Automatic Transcript Generated:
That is an interesting question, my friend. And I guess the biggest part of the answer that I want to share with you is that I don’t believe Abraham and Job lived during the same time at all. So I know that there’s some debate about when Job was around. Abraham is a little more clear because it’s 400 years basically before the time where the Israelites were under in slavery in Egypt. So we have a little bit of a background as to kind of when Abraham was on Earth, but Job is a little bit more mysterious. We don’t have a very clear answer, and there’s a lot of debate. Some people actually believe that Job was pre flood. They believe that he was from the Orient and somewhere in that part of the world. And so he actually was just a righteous man way back before Noah, so obviously way before Abraham. So there’s a lot of uncertainty about that. But what some historians do believe is that Abraham was born about 2000 BC. But Job was more like around 1700 BC. Which is about 300 years later. So there’s some debate about that. So whether or not you’re pre flood or post flood, job job still does.
It seem to be around the time of Abraham, for one. And the second thing is, I wonder if you think that they’re around the same time because Job is from the land of Uz that you see in Job, chapter one, verse one, while Abraham, which his name before Abraham was abram, is from the land of Ur. And you see that in the book of Genesis 15. So I wonder if that could be kind of the confusion there.
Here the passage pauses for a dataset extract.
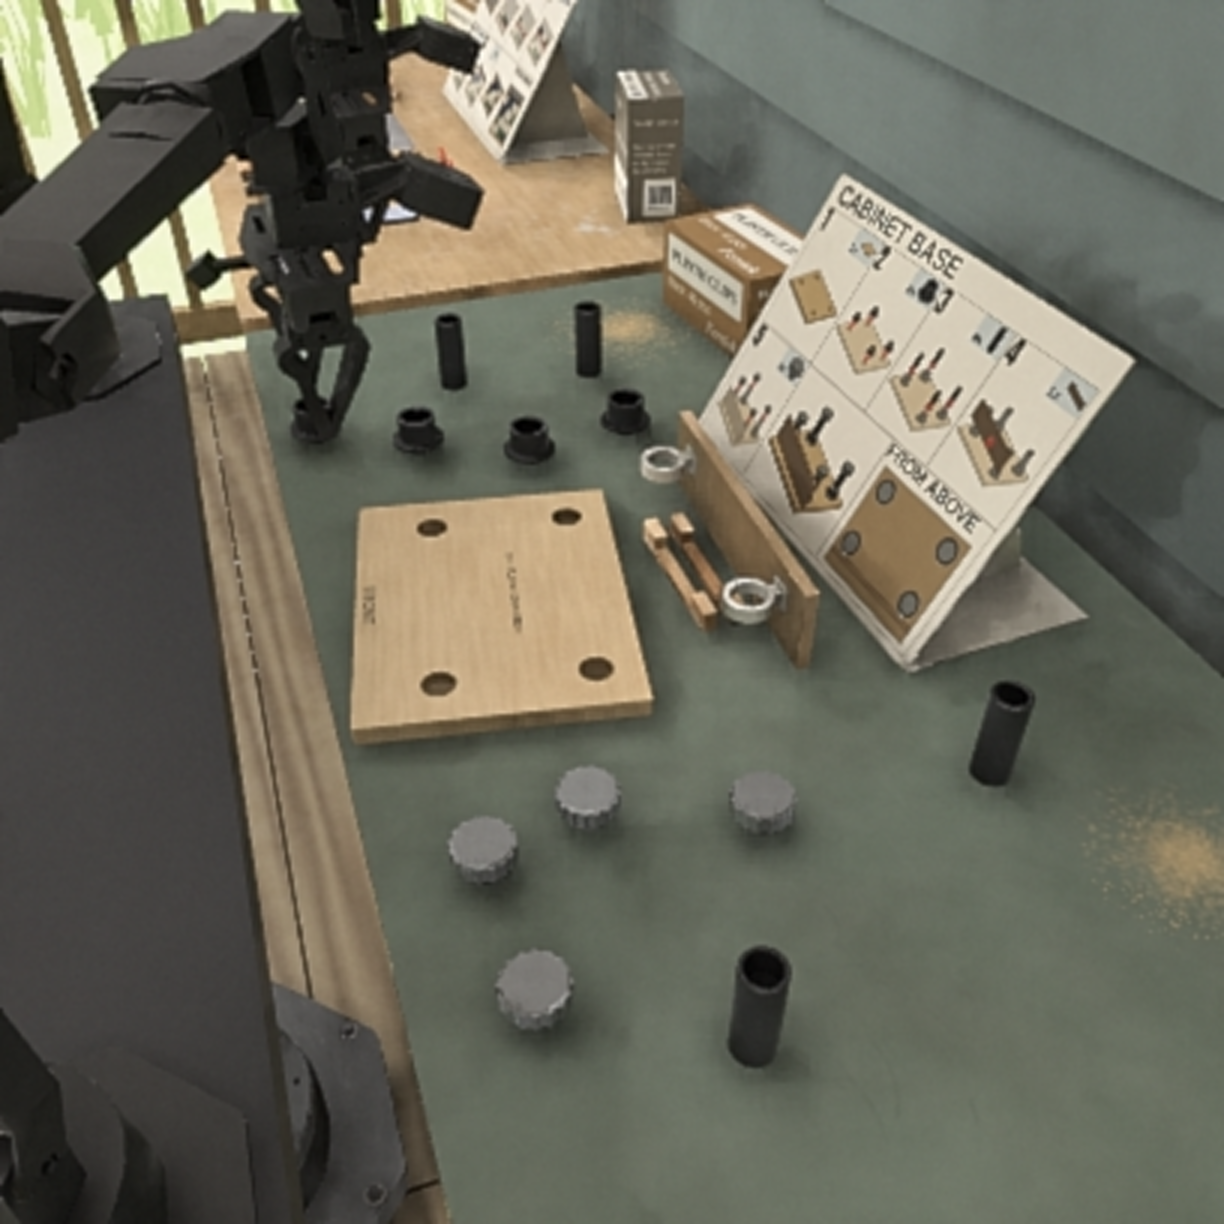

But I don’t think that Job and Abraham were alive at the same time. And so I think that’s probably why Abraham wasn’t presented at the council as somebody that God was, like, hey, look at this person as a source of looking at the character of God as a righteous person. But I would say that if Abraham was around that time, john has his reasons. And I think the thing with Job and his story that we kind of touched on earlier a little bit, job, I think that God allowed that whole event to happen to him because there was still something in Job’s heart that God wanted to make even more perfect. He will perfect that which concerns me.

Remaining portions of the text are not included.